Getuige van historisch moment: een rustige Heilige Grafkerk
Het lijkt alsof Jeruzalem eindelijk aan haar rust toekomt; mensen zijn vrijwel nergens te bekennen. Ook niet op de belangrijkste heilige plaats van het christendom: de Heilige Grafkerk.
De ondergaande zon plaatst de kerken, kloosters, winkeltjes en cafés in een zacht goud-oranje licht. De donkerrode, lichtgrijze en turquoise metalen deuren van de winkels en restaurants zijn gesloten. De stoelen bij de terrasjes staan opgestapeld. Slechts hier en daar is een kruidenier open.
Wat deze avond ontbreekt, zijn de pelgrims die achter hun gidsen aanlopen en de stemmen van de kooplui die hun vragen in het Engels toeroepen als: „Waar komt u vandaan, mijn vriend?” of „wilt u mijn winkel zien?”
Voor de deur van de belangrijkste heilige plaats van het christendom, de Heilige Grafkerk, staan hekken om de menigtes in twee groepen te splitsen: zij die komen en zij die vertrekken. Maar waar zijn de mensen? Slechts een jonge vrouw in een rode jas verlaat de kerk.

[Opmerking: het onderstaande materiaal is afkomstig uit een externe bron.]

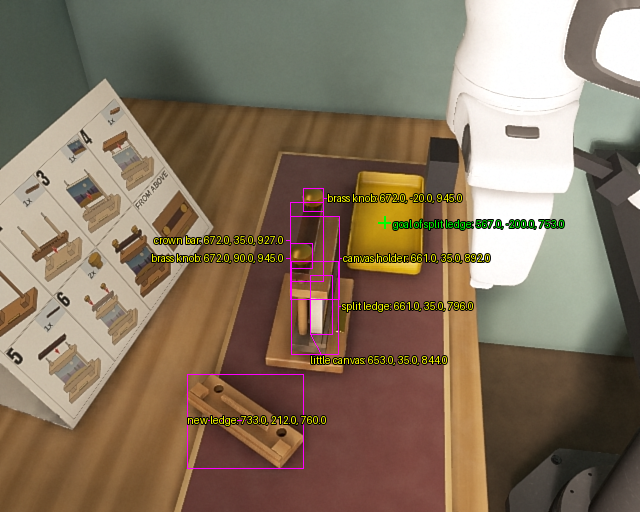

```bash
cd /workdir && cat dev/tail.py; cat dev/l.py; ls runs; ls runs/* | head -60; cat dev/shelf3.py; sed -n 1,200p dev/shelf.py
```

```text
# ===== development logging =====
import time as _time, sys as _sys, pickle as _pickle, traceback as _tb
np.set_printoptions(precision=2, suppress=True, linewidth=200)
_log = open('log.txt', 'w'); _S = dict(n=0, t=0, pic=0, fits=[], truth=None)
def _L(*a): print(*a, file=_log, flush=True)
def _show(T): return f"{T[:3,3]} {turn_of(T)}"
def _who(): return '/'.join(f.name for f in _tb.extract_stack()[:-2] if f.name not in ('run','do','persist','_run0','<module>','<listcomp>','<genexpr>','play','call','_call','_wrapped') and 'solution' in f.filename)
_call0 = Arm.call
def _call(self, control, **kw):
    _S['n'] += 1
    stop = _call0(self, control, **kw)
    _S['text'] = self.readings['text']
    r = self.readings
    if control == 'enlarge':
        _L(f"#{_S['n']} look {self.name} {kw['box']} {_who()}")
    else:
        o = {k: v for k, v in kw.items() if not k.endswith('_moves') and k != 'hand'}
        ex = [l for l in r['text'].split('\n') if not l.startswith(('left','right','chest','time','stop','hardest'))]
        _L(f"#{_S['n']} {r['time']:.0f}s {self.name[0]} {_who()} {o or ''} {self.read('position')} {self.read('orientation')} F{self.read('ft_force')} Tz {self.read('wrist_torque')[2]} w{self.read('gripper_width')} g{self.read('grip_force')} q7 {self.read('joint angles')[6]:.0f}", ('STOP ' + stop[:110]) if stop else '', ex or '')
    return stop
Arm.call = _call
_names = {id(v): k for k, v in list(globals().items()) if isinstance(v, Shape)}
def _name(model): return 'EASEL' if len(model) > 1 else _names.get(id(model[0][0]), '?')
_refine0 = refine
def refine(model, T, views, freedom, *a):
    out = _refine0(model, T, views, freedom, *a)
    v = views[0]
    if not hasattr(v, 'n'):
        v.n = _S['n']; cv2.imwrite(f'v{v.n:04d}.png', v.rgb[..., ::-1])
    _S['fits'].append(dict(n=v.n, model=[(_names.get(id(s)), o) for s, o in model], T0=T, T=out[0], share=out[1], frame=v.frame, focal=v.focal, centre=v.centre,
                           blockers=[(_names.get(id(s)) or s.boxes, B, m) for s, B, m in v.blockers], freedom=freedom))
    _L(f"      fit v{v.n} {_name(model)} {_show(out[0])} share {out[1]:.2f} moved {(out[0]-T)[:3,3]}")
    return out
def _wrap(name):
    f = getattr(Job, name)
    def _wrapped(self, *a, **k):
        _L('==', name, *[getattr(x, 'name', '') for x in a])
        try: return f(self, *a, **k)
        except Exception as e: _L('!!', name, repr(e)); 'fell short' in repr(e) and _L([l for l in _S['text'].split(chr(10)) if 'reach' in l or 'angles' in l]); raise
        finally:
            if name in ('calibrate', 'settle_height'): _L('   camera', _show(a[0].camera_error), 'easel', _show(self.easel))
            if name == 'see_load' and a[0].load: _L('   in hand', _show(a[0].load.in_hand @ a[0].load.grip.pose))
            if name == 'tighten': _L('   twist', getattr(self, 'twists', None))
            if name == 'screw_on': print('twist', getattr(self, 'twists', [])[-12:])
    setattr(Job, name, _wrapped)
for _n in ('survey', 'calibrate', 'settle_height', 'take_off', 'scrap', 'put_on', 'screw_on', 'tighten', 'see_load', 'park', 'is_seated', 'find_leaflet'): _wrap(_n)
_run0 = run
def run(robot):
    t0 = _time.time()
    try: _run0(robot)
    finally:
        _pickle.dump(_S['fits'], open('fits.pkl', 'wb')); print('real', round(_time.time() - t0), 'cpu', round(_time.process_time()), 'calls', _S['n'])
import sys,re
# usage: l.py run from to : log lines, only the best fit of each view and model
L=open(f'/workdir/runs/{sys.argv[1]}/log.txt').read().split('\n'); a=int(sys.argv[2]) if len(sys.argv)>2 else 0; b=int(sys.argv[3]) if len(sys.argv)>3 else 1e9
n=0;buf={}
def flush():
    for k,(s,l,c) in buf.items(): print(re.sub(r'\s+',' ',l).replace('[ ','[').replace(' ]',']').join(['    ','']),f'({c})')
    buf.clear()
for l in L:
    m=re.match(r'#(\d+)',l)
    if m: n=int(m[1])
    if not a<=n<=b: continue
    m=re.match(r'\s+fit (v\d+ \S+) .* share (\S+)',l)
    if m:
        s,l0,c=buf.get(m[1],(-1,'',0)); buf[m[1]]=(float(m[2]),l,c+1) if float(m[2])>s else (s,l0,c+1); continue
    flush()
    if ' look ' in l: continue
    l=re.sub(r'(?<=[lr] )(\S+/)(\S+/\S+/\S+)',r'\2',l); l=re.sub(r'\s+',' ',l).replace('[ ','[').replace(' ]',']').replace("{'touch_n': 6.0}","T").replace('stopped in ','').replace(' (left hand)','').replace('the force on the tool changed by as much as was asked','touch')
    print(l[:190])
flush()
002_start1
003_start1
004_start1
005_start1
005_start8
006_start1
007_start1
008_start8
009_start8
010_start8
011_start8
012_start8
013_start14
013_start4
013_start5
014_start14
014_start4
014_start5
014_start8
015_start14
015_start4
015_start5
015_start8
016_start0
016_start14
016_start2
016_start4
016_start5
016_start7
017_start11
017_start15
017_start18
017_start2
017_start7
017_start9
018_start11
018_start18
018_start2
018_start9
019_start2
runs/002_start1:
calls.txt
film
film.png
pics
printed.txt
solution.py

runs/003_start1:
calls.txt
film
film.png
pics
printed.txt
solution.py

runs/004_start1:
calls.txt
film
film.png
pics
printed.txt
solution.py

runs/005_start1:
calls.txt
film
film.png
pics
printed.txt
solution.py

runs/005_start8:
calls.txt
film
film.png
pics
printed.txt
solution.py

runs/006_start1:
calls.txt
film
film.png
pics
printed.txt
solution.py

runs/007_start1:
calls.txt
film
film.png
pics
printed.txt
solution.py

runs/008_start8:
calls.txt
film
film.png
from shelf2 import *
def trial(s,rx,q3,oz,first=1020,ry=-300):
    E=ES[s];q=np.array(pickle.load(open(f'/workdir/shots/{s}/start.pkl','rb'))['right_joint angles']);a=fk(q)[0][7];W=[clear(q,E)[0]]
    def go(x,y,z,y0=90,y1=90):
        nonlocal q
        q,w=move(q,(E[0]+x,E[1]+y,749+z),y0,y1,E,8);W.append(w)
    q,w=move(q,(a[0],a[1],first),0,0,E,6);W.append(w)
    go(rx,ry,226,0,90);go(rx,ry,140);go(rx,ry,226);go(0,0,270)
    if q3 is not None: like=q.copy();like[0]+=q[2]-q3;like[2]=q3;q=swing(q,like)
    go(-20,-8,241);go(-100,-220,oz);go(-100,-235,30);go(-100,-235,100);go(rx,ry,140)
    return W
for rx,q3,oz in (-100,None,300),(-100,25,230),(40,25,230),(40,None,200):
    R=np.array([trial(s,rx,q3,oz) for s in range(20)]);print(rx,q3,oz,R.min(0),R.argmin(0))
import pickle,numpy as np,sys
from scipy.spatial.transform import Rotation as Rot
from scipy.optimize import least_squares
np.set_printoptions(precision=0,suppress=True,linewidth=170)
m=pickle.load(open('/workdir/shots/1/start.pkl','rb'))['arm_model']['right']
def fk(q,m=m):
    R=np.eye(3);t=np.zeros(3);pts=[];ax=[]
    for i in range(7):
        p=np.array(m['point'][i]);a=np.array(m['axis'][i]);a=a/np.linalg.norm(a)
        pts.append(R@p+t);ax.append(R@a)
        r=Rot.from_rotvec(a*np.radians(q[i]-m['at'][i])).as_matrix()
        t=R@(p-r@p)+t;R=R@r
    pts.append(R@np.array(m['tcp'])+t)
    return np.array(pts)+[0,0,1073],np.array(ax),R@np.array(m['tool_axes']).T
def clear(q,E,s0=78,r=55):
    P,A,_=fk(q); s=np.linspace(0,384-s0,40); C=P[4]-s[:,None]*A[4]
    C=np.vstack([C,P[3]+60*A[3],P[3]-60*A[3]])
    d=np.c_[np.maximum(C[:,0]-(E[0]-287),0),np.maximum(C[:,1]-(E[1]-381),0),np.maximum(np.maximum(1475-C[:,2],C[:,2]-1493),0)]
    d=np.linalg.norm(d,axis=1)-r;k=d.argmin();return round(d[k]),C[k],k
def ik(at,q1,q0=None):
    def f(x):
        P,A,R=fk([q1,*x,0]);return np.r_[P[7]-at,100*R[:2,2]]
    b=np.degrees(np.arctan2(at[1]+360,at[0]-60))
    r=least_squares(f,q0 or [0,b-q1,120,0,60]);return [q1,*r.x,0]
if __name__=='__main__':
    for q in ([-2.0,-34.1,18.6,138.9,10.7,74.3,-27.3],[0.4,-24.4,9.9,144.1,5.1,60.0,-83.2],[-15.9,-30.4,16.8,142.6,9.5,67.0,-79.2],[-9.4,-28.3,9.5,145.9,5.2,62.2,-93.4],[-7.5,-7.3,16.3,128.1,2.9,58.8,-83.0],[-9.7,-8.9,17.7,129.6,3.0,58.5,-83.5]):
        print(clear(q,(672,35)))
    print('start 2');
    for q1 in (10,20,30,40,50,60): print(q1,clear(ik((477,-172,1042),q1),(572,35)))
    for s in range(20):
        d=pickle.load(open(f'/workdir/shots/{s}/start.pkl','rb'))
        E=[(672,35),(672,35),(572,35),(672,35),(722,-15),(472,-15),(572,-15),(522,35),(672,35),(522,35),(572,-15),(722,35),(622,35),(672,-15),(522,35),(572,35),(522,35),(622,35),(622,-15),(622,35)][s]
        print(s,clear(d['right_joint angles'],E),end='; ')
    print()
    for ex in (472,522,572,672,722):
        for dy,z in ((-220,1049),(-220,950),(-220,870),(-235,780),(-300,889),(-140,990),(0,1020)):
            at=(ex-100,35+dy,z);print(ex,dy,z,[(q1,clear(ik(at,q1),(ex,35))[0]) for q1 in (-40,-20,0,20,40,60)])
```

Op het basement van een zuil achter de deur staat de reinigingszeep in het kader van de strijd tegen het coronavirus. In de kerk zelf blijft de Grafkapel onverlicht. Kaarsen en lampen beschijnen het gezicht van een jonge priester in een lang zwart gewaad. „Het graf is gesloten”, zegt hij. „Misschien gaat het volgende week weer open.”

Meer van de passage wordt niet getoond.